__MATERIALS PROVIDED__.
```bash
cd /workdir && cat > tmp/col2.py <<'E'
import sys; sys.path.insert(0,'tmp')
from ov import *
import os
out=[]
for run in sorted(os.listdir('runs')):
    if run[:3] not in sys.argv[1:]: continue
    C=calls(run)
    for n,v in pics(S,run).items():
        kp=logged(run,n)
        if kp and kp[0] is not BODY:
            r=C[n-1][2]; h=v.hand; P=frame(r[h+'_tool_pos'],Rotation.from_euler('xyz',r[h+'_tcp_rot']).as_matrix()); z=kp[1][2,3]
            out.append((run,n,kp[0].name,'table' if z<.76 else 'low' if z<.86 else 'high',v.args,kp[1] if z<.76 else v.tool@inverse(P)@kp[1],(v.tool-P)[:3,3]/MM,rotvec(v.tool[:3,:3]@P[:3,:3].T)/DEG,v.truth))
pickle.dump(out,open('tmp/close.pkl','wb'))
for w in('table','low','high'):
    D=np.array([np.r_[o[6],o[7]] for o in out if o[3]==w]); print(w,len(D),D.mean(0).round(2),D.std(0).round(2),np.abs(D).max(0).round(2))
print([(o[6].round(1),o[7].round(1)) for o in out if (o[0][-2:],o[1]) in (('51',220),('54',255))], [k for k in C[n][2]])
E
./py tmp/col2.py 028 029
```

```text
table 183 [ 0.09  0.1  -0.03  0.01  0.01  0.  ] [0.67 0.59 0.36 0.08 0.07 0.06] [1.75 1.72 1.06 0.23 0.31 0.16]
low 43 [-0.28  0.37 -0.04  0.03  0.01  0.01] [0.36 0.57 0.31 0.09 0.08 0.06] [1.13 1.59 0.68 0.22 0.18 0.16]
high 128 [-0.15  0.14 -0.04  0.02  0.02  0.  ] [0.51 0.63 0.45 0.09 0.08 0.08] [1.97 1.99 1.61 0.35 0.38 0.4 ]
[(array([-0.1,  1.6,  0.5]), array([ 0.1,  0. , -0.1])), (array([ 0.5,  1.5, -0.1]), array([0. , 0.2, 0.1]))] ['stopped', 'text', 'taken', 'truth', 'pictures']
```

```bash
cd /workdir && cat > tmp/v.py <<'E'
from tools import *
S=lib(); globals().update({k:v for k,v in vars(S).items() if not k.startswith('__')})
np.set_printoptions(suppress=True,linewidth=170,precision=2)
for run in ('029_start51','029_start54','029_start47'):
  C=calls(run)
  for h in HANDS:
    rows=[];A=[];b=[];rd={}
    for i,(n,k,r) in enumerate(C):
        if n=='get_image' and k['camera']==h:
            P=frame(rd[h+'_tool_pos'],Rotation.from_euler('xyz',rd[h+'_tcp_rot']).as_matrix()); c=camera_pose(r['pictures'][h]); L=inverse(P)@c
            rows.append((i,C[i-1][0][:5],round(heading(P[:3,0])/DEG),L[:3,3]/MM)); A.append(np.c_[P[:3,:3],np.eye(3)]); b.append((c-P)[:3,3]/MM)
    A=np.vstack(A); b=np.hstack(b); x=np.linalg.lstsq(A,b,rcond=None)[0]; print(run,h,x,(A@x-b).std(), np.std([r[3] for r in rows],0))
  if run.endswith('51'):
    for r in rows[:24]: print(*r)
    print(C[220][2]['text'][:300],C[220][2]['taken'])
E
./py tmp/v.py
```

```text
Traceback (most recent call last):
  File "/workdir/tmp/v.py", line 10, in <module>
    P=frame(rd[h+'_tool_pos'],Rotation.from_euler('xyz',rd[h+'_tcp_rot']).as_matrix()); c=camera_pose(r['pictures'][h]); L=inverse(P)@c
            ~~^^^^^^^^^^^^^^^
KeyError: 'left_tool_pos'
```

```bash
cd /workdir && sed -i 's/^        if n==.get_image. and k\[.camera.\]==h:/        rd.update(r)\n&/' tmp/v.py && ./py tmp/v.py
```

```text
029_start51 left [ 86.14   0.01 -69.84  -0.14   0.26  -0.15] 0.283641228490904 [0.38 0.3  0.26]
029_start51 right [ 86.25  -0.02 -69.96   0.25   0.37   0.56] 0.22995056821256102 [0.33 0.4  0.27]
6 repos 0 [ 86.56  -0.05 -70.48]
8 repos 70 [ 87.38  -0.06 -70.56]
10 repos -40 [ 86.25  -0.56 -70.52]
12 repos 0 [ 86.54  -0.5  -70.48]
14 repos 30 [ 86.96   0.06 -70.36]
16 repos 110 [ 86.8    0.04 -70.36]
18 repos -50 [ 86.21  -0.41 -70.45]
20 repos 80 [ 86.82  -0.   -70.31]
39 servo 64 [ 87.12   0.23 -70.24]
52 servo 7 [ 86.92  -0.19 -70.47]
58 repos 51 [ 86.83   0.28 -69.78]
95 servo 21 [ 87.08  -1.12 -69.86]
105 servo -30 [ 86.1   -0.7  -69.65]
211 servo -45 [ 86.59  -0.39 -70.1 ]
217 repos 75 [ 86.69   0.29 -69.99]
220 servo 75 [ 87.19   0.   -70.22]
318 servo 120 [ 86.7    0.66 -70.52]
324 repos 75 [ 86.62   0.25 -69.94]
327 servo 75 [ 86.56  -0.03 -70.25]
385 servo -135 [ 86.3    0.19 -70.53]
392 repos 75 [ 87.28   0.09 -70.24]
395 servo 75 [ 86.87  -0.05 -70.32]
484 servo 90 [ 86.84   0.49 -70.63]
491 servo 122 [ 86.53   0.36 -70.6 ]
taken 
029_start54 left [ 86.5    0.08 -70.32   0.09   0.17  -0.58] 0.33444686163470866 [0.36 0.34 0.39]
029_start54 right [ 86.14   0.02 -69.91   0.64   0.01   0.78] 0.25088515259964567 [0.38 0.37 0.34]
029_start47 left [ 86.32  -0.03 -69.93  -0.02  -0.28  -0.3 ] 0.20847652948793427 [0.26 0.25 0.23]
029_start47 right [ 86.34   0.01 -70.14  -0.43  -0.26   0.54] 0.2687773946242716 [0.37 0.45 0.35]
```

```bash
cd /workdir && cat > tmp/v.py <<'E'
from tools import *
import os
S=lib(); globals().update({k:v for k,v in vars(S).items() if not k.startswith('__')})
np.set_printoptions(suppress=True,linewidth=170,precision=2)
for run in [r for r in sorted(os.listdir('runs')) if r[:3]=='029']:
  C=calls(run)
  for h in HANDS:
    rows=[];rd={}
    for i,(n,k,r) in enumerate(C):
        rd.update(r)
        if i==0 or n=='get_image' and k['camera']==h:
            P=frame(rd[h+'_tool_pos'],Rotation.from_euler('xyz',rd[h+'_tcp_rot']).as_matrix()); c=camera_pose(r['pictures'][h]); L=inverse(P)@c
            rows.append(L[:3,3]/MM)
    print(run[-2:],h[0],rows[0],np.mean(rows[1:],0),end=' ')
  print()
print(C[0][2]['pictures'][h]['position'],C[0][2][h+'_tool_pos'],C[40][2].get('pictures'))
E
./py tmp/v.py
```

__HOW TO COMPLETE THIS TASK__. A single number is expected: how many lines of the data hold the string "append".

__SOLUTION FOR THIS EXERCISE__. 3